Earlier this year, Ghoul lovers here demonstrated their undying support for their king and leader by barraging Thomas Video as Sweed signed copies of The Ghoul (S)Crapbook, and then again later that day by pouring into and overextending the Magic Bag for the Attention Benefit Disorder, hosted by the Ghoul, to help bring Ghoul Power back to Detroit. So why isn’t he on the air?

To find out more about the man loved by so many Detroiters, I journeyed down to the land of gorilla suits and the undead, otherwise known as Cleveland. I observed the Ghoul in his natural habitats: Co-hosting the “All-Request House Party” radio show with Mr. Classic, MCing a sci-fi convention, taping his weekly TV show, drinking lots of coffee. I had the privilege to behold a de-fright-wigged and beardless Ghoul, a transforming and just plain weird experience. And I was able to talk to the people who know him best, his wife, and the source of all evil, the Ghoul’s mother.

Dawn of Terror

Metro Times: Did you ever expect to give birth to a Ghoul?

Irene Barnard: Ron was very different right from the time he came out of the chute. It started out when he was about 3, maybe 4 years old. His grandfather took him downtown to see Santa Claus, and he was going to buy him one Christmas present, like maybe a football or a baseball or a catcher’s mitt. Ron picked out a hand puppet, and he couldn’t be dissuaded to give that up. As early as that, he wanted to entertain. When he got older, like maybe 8 or 9, we bought him marionettes, and he used to give shows for the kids with marionettes. He also used to do spooky things in the basement. He’d hang lights across and he would drape them with blankets. It was sort of like Ron’s Funhouse. He’d get all the kids in the neighborhood. The kids would shriek and holler. Ron always, always had some surprise for them.

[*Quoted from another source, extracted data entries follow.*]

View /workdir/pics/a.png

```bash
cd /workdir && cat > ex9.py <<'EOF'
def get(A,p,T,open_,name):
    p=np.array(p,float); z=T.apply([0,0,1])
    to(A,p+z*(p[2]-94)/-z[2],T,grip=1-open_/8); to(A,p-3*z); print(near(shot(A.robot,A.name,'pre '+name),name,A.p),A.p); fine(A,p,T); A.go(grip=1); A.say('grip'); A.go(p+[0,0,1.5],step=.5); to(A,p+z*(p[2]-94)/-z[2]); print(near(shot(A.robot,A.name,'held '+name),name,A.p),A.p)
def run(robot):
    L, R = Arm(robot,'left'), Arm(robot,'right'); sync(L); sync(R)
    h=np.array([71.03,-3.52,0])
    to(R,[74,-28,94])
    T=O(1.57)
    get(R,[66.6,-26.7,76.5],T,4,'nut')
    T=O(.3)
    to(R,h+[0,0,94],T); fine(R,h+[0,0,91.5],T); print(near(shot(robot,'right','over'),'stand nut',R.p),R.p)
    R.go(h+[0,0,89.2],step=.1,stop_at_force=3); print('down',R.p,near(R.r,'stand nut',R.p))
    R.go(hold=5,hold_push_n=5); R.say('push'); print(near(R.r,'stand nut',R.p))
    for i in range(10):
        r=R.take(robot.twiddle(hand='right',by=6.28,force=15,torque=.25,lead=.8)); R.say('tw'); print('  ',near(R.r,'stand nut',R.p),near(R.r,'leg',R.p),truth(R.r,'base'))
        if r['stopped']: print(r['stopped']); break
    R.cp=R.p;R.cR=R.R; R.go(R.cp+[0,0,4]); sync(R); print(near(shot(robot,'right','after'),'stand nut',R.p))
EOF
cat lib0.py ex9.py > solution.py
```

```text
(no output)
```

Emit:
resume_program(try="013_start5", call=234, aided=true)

He was a troublemaker right from the word “go.” His fourth-grade teacher, the only way she could get his attention and not have him distract all the pupils ... he had a Jerry Mahoney dummy, and every Wednesday he would give the class a show of Jerry ... and this is how she kept him in line.

Then when he was about 16, maybe 17, he was an avid Beatle fan. He had persuaded everybody in the neighborhood that Ringo Starr was going to come to our house. He told me this, and kids would come up to me and say, “Is Ringo Starr really gonna be at your house?” I said, “Would I lie?” That’s all I’d say. Ron at that time had all Beatle clothes. Anyhow, there were people, I mean, there were mothers and fathers and flashbulbs. These people were all drawn into this thing. Ron was on the inside of the house by this time and we had to get him out! We had a porch right from the dining room, and his father had pulled the back of the car to the porch. They only saw a glimpse, but he was all in his Beatle clothes. He had glasses on, and he wore his hair that way, and he got in the car and they ... Oh the people were just thrilled to death! I think to this day they thought that Ringo Starr was at our house.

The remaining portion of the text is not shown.